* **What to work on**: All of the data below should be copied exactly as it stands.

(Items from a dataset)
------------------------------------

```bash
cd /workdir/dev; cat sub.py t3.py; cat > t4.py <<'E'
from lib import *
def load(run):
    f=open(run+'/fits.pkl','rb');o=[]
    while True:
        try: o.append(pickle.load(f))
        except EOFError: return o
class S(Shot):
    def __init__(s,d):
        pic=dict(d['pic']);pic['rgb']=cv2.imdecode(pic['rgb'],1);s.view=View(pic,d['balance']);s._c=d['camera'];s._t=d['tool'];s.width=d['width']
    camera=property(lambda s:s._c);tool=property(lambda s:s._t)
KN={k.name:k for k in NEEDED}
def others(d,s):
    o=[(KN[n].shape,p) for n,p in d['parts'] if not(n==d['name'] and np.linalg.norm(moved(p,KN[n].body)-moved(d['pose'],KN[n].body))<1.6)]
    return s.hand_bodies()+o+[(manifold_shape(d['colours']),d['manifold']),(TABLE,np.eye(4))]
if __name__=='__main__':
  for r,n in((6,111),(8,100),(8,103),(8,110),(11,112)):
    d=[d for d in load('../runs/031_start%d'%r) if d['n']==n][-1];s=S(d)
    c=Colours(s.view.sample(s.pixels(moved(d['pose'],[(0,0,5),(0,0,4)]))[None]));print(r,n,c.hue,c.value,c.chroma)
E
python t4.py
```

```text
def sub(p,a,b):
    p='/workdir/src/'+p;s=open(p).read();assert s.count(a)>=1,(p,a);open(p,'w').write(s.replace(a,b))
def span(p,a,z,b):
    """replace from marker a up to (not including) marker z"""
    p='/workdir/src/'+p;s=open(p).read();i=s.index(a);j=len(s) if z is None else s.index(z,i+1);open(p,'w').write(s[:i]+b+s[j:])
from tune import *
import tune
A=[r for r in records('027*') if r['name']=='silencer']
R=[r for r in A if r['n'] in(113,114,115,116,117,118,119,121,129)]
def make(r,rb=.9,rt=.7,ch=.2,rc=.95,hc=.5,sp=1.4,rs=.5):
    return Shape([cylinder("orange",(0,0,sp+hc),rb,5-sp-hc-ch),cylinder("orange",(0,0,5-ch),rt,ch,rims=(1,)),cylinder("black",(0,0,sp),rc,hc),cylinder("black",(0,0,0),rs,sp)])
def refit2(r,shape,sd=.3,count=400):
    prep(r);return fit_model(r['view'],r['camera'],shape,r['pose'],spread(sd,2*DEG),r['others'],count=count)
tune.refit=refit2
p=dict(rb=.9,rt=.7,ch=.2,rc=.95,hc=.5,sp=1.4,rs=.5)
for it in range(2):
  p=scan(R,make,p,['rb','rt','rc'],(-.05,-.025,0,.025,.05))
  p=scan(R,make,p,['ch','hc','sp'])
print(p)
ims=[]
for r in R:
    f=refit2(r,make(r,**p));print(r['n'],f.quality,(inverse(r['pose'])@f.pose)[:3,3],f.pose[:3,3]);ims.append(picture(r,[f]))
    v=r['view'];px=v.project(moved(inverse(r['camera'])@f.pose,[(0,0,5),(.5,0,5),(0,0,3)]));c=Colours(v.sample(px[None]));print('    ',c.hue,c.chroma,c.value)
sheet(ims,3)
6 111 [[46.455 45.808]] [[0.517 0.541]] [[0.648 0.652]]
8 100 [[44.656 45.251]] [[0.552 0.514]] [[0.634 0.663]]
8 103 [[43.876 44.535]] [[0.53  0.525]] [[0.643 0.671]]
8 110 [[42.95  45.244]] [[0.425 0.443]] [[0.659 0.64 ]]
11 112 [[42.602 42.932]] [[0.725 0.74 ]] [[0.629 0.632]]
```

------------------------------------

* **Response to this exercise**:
```bash
cd /workdir/dev; cat sub.py t3.py; cat > t4.py <<'E'
from lib import *
def load(run):
    f=open(run+'/fits.pkl','rb');o=[]
    while True:
        try: o.append(pickle.load(f))
        except EOFError: return o
class S(Shot):
    def __init__(s,d):
        pic=dict(d['pic']);pic['rgb']=cv2.imdecode(pic['rgb'],1);s.view=View(pic,d['balance']);s._c=d['camera'];s._t=d['tool'];s.width=d['width']
    camera=property(lambda s:s._c);tool=property(lambda s:s._t)
KN={k.name:k for k in NEEDED}
def others(d,s):
    o=[(KN[n].shape,p) for n,p in d['parts'] if not(n==d['name'] and np.linalg.norm(moved(p,KN[n].body)-moved(d['pose'],KN[n].body))<1.6)]
    return s.hand_bodies()+o+[(manifold_shape(d['colours']),d['manifold']),(TABLE,np.eye(4))]
if __name__=='__main__':
  for r,n in((6,111),(8,100),(8,103),(8,110),(11,112)):
    d=[d for d in load('../runs/031_start%d'%r) if d['n']==n][-1];s=S(d)
    c=Colours(s.view.sample(s.pixels(moved(d['pose'],[(0,0,5),(0,0,4)]))[None]));print(r,n,c.hue,c.value,c.chroma)
E
python t4.py
```

```text
def sub(p,a,b):
    p='/workdir/src/'+p;s=open(p).read();assert s.count(a)>=1,(p,a);open(p,'w').write(s.replace(a,b))
def span(p,a,z,b):
    """replace from marker a up to (not including) marker z"""
    p='/workdir/src/'+p;s=open(p).read();i=s.index(a);j=len(s) if z is None else s.index(z,i+1);open(p,'w').write(s[:i]+b+s[j:])
from tune import *
import tune
A=[r for r in records('027*') if r['name']=='silencer']
R=[r for r in A if r['n'] in(113,114,115,116,117,118,119,121,129)]
def make(r,rb=.9,rt=.7,ch=.2,rc=.95,hc=.5,sp=1.4,rs=.5):
    return Shape([cylinder("orange",(0,0,sp+hc),rb,5-sp-hc-ch),cylinder("orange",(0,0,5-ch),rt,ch,rims=(1,)),cylinder("black",(0,0,sp),rc,hc),cylinder("black",(0,0,0),rs,sp)])
def refit2(r,shape,sd=.3,count=400):
    prep(r);return fit_model(r['view'],r['camera'],shape,r['pose'],spread(sd,2*DEG),r['others'],count=count)
tune.refit=refit2
p=dict(rb=.9,rt=.7,ch=.2,rc=.95,hc=.5,sp=1.4,rs=.5)
for it in range(2):
  p=scan(R,make,p,['rb','rt','rc'],(-.05,-.025,0,.025,.05))
  p=scan(R,make,p,['ch','hc','sp'])
print(p)
ims=[]
for r in R:
    f=refit2(r,make(r,**p));print(r['n'],f.quality,(inverse(r['pose'])@f.pose)[:3,3],f.pose[:3,3]);ims.append(picture(r,[f]))
    v=r['view'];px=v.project(moved(inverse(r['camera'])@f.pose,[(0,0,5),(.5,0,5),(0,0,3)]));c=Colours(v.sample(px[None]));print('    ',c.hue,c.chroma,c.value)
sheet(ims,3)
6 111 [[46.455 45.808]] [[0.517 0.541]] [[0.648 0.652]]
8 100 [[44.656 45.251]] [[0.552 0.514]] [[0.634 0.663]]
8 103 [[43.876 44.535]] [[0.53  0.525]] [[0.643 0.671]]
8 110 [[42.95  45.244]] [[0.425 0.443]] [[0.659 0.64 ]]
11 112 [[42.602 42.932]] [[0.725 0.74 ]] [[0.629 0.632]]
```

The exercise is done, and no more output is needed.